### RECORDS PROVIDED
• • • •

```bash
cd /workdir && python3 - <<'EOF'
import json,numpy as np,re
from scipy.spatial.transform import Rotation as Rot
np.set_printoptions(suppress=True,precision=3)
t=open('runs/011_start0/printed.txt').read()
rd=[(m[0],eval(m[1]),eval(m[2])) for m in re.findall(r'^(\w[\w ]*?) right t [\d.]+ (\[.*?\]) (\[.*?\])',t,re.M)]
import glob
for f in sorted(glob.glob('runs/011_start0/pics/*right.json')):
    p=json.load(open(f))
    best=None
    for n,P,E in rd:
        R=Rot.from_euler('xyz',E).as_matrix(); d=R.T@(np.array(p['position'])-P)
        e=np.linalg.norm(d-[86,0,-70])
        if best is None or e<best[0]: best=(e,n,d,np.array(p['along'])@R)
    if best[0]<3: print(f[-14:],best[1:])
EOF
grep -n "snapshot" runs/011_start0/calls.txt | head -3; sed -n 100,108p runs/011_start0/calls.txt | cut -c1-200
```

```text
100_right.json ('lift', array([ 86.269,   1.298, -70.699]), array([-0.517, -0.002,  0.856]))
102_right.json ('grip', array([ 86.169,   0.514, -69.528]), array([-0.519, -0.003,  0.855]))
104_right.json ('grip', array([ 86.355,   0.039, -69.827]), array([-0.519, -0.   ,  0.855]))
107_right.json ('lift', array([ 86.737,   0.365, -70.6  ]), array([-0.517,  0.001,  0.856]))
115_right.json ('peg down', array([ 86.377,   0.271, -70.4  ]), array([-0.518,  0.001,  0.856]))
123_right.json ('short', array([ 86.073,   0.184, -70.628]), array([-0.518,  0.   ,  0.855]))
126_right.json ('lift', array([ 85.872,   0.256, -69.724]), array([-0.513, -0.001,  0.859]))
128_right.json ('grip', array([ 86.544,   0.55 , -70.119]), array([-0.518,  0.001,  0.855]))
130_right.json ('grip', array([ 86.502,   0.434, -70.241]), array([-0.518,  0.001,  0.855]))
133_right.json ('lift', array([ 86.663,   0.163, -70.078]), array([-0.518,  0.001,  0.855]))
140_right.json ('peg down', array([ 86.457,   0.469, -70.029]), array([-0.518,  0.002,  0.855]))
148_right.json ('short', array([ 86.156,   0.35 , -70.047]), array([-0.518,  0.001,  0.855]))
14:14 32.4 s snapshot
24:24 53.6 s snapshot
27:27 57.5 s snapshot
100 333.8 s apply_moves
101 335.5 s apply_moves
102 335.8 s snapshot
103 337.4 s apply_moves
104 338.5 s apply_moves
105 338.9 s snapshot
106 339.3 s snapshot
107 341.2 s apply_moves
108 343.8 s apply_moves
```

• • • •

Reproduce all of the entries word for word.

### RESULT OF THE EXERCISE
```bash
cd /workdir && python3 - <<'EOF'
import json,numpy as np,re
from scipy.spatial.transform import Rotation as Rot
np.set_printoptions(suppress=True,precision=3)
t=open('runs/011_start0/printed.txt').read()
rd=[(m[0],eval(m[1]),eval(m[2])) for m in re.findall(r'^(\w[\w ]*?) right t [\d.]+ (\[.*?\]) (\[.*?\])',t,re.M)]
import glob
for f in sorted(glob.glob('runs/011_start0/pics/*right.json')):
    p=json.load(open(f))
    best=None
    for n,P,E in rd:
        R=Rot.from_euler('xyz',E).as_matrix(); d=R.T@(np.array(p['position'])-P)
        e=np.linalg.norm(d-[86,0,-70])
        if best is None or e<best[0]: best=(e,n,d,np.array(p['along'])@R)
    if best[0]<3: print(f[-14:],best[1:])
EOF
grep -n "snapshot" runs/011_start0/calls.txt | head -3; sed -n 100,108p runs/011_start0/calls.txt | cut -c1-200
```

```text
100_right.json ('lift', array([ 86.269,   1.298, -70.699]), array([-0.517, -0.002,  0.856]))
102_right.json ('grip', array([ 86.169,   0.514, -69.528]), array([-0.519, -0.003,  0.855]))
104_right.json ('grip', array([ 86.355,   0.039, -69.827]), array([-0.519, -0.   ,  0.855]))
107_right.json ('lift', array([ 86.737,   0.365, -70.6  ]), array([-0.517,  0.001,  0.856]))
115_right.json ('peg down', array([ 86.377,   0.271, -70.4  ]), array([-0.518,  0.001,  0.856]))
123_right.json ('short', array([ 86.073,   0.184, -70.628]), array([-0.518,  0.   ,  0.855]))
126_right.json ('lift', array([ 85.872,   0.256, -69.724]), array([-0.513, -0.001,  0.859]))
128_right.json ('grip', array([ 86.544,   0.55 , -70.119]), array([-0.518,  0.001,  0.855]))
130_right.json ('grip', array([ 86.502,   0.434, -70.241]), array([-0.518,  0.001,  0.855]))
133_right.json ('lift', array([ 86.663,   0.163, -70.078]), array([-0.518,  0.001,  0.855]))
140_right.json ('peg down', array([ 86.457,   0.469, -70.029]), array([-0.518,  0.002,  0.855]))
148_right.json ('short', array([ 86.156,   0.35 , -70.047]), array([-0.518,  0.001,  0.855]))
14:14 32.4 s snapshot
24:24 53.6 s snapshot
27:27 57.5 s snapshot
100 333.8 s apply_moves
101 335.5 s apply_moves
102 335.8 s snapshot
103 337.4 s apply_moves
104 338.5 s apply_moves
105 338.9 s snapshot
106 339.3 s snapshot
107 341.2 s apply_moves
108 343.8 s apply_moves
```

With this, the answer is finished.